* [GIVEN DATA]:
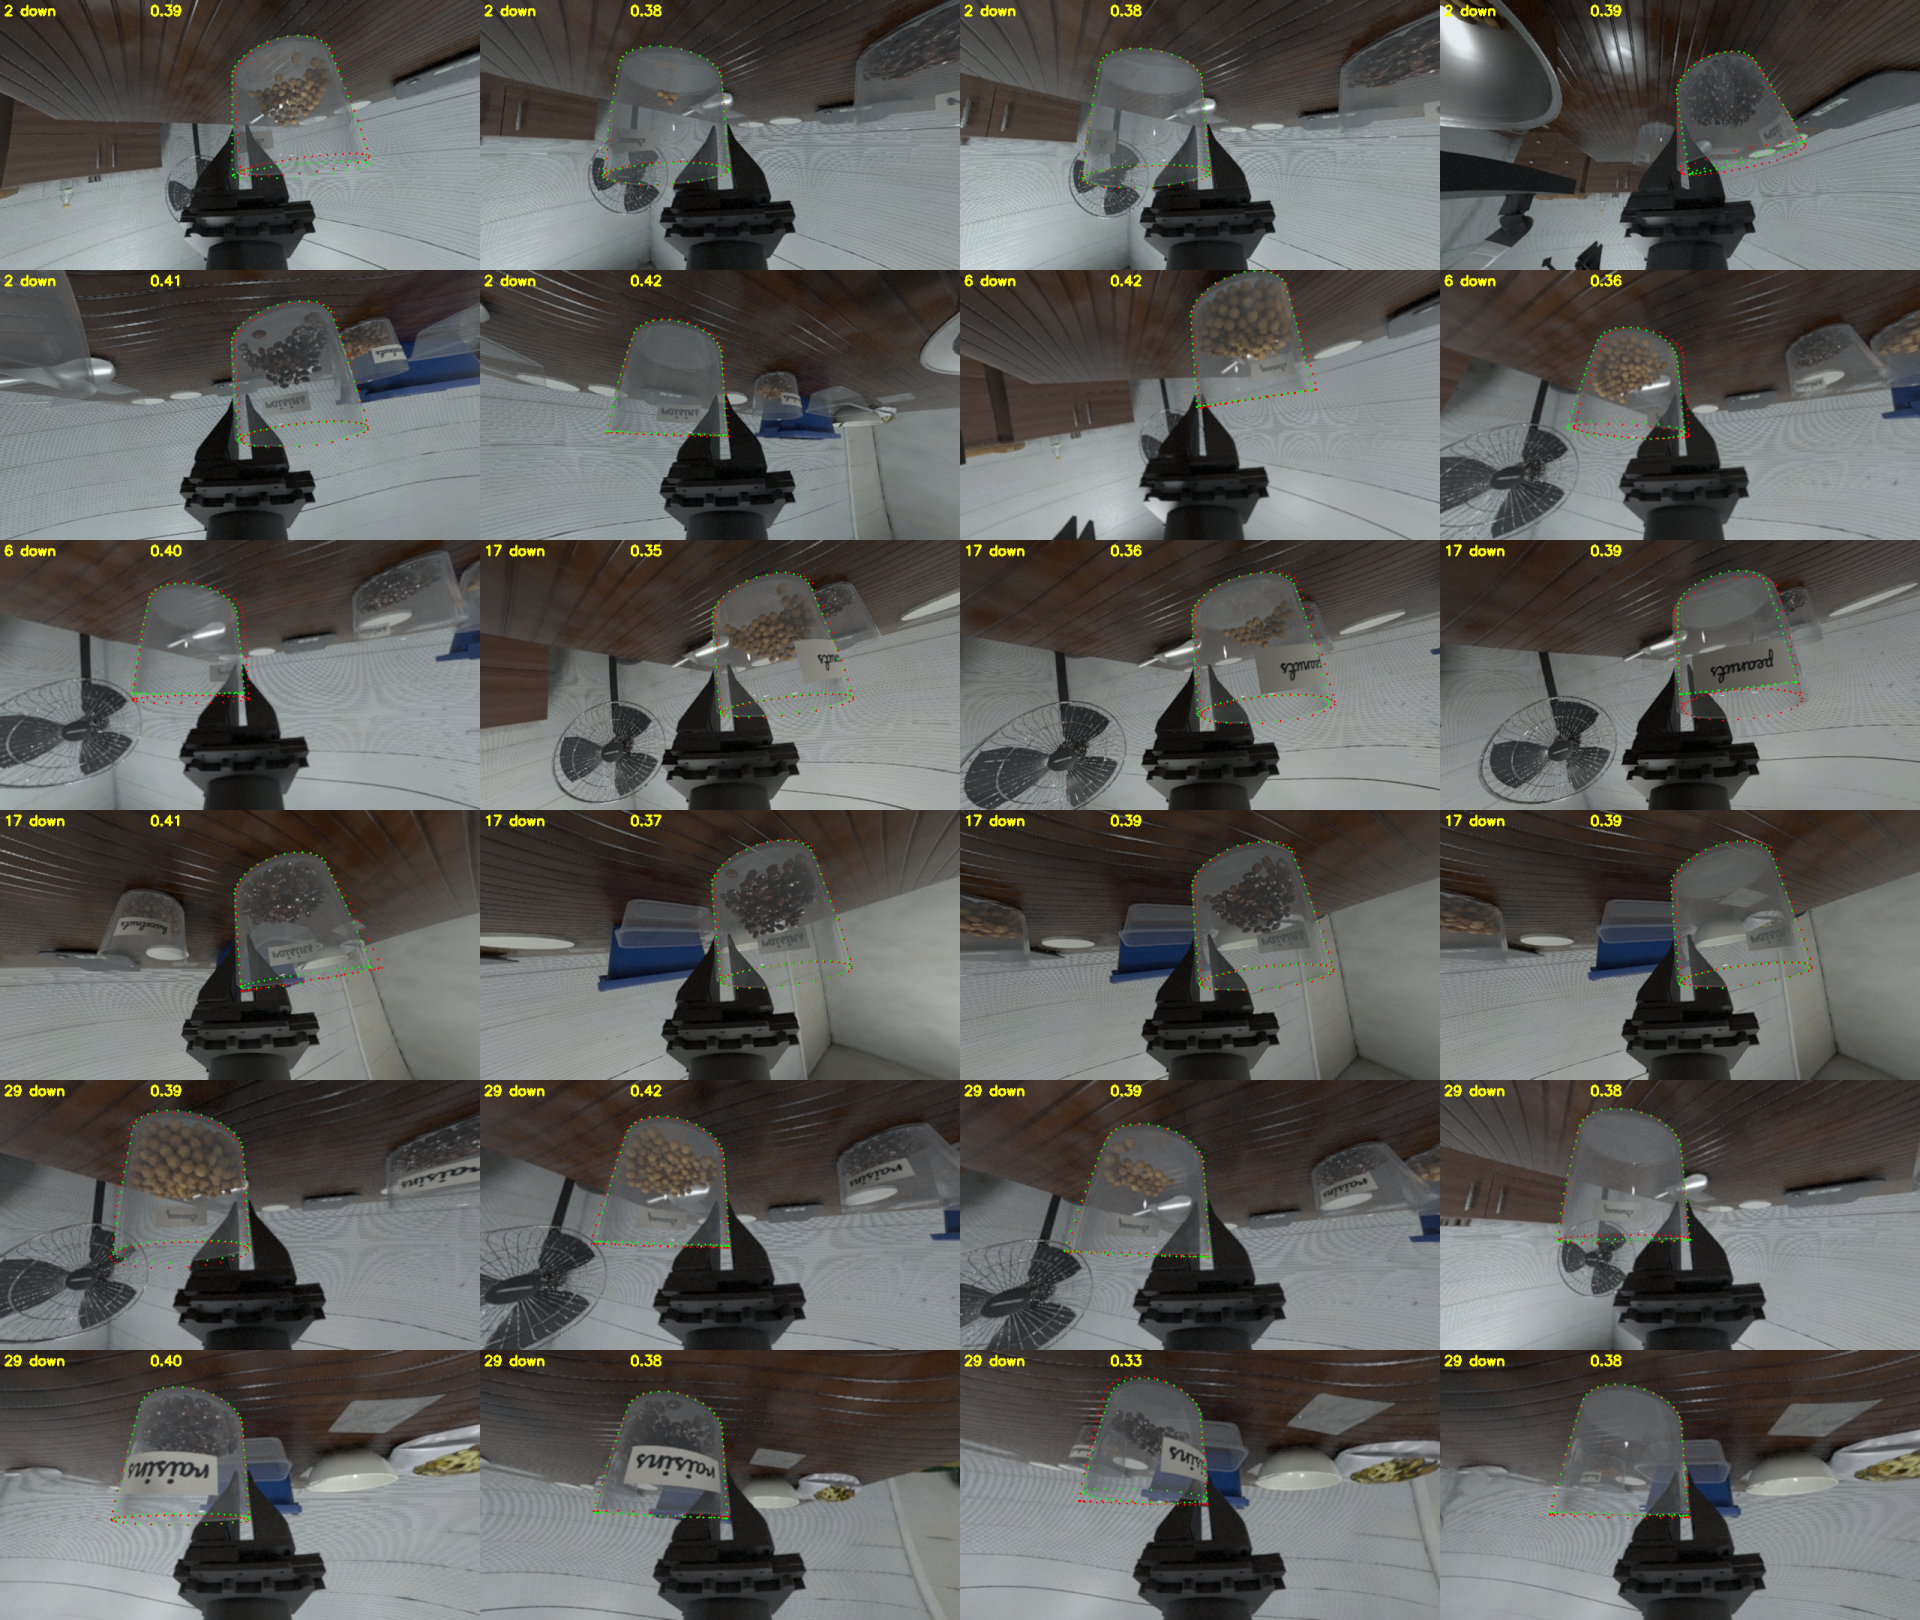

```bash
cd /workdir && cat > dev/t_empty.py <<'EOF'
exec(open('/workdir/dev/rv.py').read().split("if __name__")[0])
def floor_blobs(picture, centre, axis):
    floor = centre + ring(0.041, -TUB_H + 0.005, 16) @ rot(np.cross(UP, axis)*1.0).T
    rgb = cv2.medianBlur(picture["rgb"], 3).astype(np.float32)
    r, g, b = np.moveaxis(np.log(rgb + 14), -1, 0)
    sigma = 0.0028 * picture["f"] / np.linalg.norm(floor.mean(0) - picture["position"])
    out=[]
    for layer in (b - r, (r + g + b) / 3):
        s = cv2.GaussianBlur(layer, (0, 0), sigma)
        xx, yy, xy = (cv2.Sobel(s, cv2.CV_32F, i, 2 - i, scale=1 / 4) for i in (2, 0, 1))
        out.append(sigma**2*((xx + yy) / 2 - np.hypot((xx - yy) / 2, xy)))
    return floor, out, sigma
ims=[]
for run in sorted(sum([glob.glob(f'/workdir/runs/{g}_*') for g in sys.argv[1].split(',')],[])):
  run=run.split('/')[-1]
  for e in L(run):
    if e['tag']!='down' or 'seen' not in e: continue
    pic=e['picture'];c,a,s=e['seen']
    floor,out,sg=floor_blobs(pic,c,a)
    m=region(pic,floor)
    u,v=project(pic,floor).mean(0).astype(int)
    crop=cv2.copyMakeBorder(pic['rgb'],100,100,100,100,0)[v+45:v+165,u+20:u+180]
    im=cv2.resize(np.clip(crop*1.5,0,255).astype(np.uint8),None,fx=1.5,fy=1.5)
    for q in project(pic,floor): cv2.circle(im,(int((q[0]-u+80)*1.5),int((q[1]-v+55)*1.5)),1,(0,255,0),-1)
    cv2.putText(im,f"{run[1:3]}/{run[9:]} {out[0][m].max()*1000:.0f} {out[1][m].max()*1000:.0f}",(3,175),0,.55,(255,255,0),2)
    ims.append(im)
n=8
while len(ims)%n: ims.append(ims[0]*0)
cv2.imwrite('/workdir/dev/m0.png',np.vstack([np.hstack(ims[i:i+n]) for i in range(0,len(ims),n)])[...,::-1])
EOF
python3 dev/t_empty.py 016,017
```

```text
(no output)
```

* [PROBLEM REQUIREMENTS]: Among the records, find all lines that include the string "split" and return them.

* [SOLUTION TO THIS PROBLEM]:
exec(open('/workdir/dev/rv.py').read().split("if __name__")[0])
for run in sorted(sum([glob.glob(f'/workdir/runs/{g}_*') for g in sys.argv[1].split(',')],[])):
  run=run.split('/')[-1]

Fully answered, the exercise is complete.